Tanya is a member of both the Ocean Beach MainStreet Association merchant group and the OBWC. Given that she is taking a break from skincare, Tanya is refocusing on her Pilates training for all fitness levels.
The woman's club provides a large and airy space with more than 10 feet of distance between exercise equipment. All cleaning and sanitation practices are in effect.
“It’s all by appointment Tuesday through Friday, two people at a time,” said Joy of her Pilates practice. “There is no membership, no commitment. I wear a mask the entire time and the customers, once they get to their machine, can choose if they want to wear a mask.”

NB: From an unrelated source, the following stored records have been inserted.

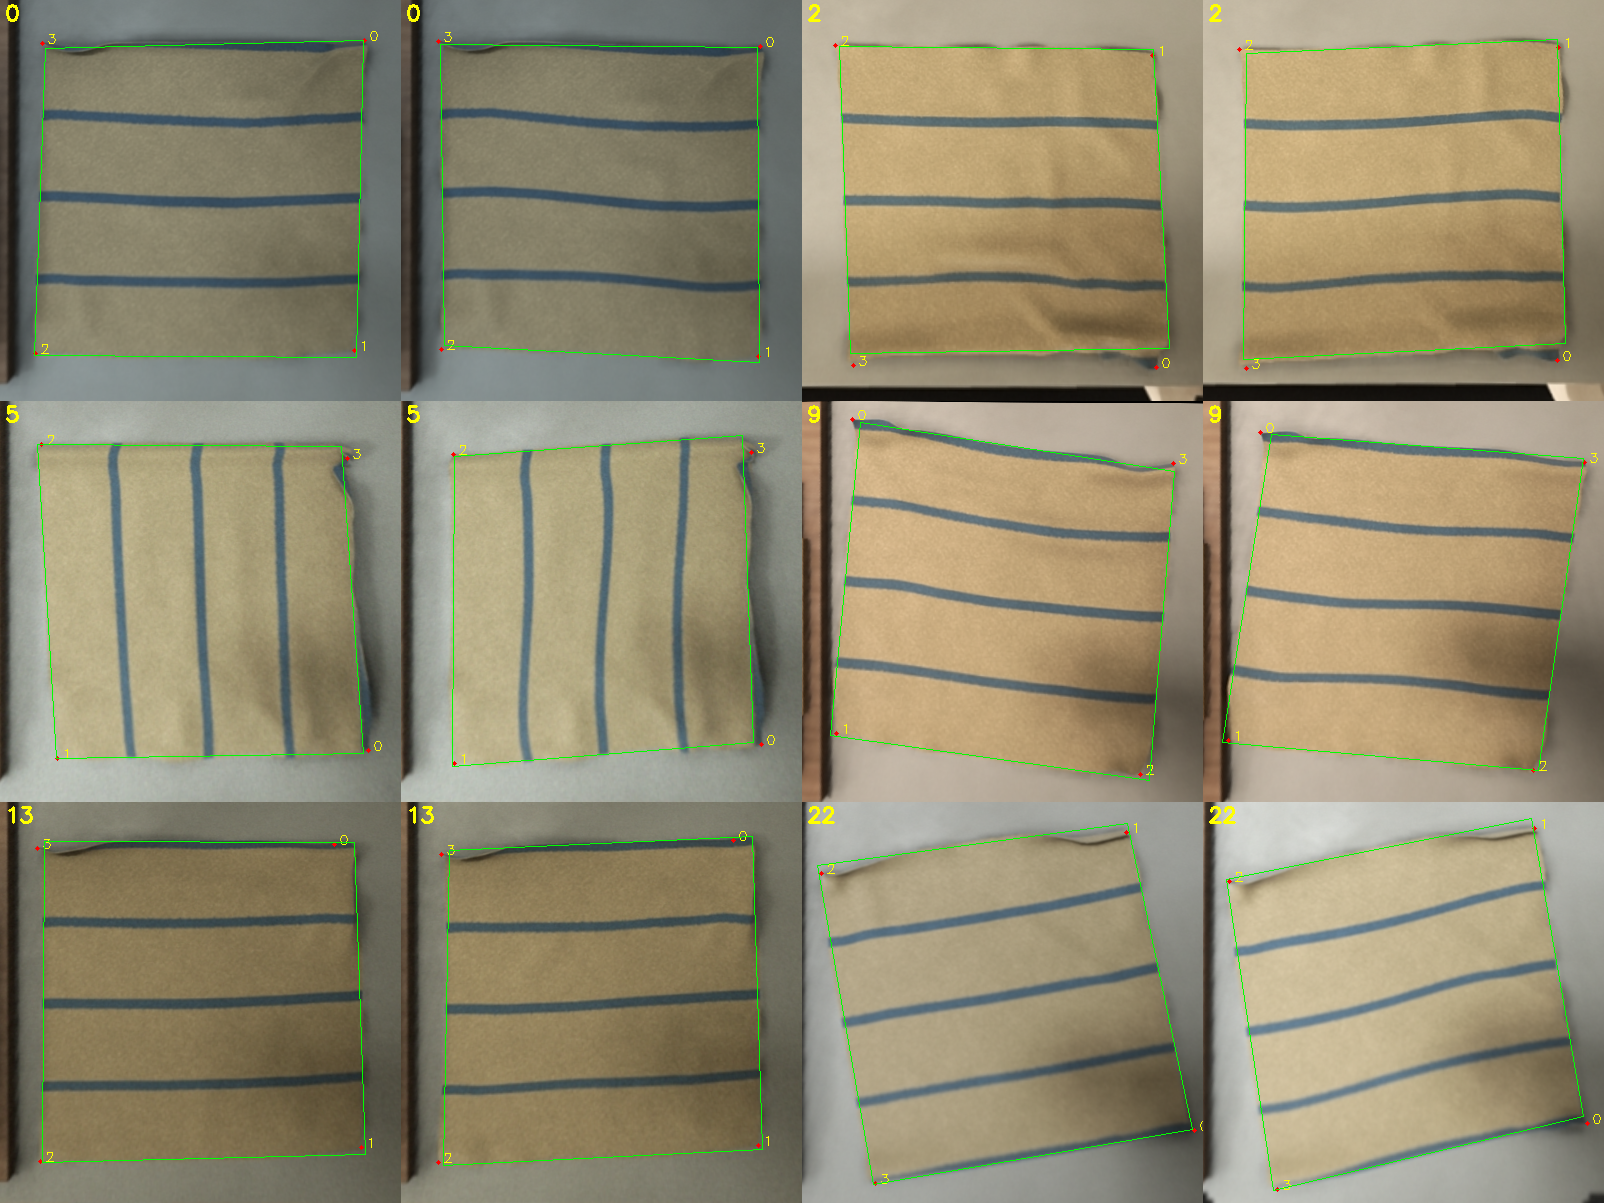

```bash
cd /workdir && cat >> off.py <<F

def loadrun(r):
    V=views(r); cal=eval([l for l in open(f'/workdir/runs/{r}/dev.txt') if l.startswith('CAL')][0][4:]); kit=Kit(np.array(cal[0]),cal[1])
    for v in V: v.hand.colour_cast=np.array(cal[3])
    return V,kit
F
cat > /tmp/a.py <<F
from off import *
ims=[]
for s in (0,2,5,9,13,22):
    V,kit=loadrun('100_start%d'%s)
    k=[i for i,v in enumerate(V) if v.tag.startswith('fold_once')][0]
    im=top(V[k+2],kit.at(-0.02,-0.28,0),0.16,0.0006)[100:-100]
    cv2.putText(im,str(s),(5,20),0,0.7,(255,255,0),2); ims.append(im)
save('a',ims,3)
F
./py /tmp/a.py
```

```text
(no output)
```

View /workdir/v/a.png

Semi-private Pilates classes are 55-minutes long and a discount is offered for OBWC members.
Developed by Joseph Pilates from Germany during the first half of the 20th century, the workout he developed is a system of exercises intended to strengthen the human mind and body, which he believed were interrelated.
Pilates accompanied his method with a variety of equipment, which Pilates called apparatuses, and are designed to help accelerate the process of stretching and strengthening body alignment while increasing core strength. The best-known and most popular apparatus used today is the Reformer.
“People like it because it really helps stretch the body out,” noted Joy, adding the technique is especially helpful to osteoporosis clients “that need to increase their bone density by doing weight training. Pilates is a great alternative because of the spring-loaded equipment with ropes and pulleys that helps with (thin) bone density. It’s great for toning the body, and also excellent for strengthening your core to support your whole body.”
Added Joy, “You can do the exercises lying down, on your side, sitting or standing. It’s fitness for any level and is often used as rehabilitation for people suffering from back pain and sciatic (nerve) issues.”
Joy noted her workout space is “extremely nice,” pointing out there are high ceilings with six ceiling fans, 10 open windows, and two open doors.
“The machines are 10 feet apart from one another so we’re socially distanced,” said Joy.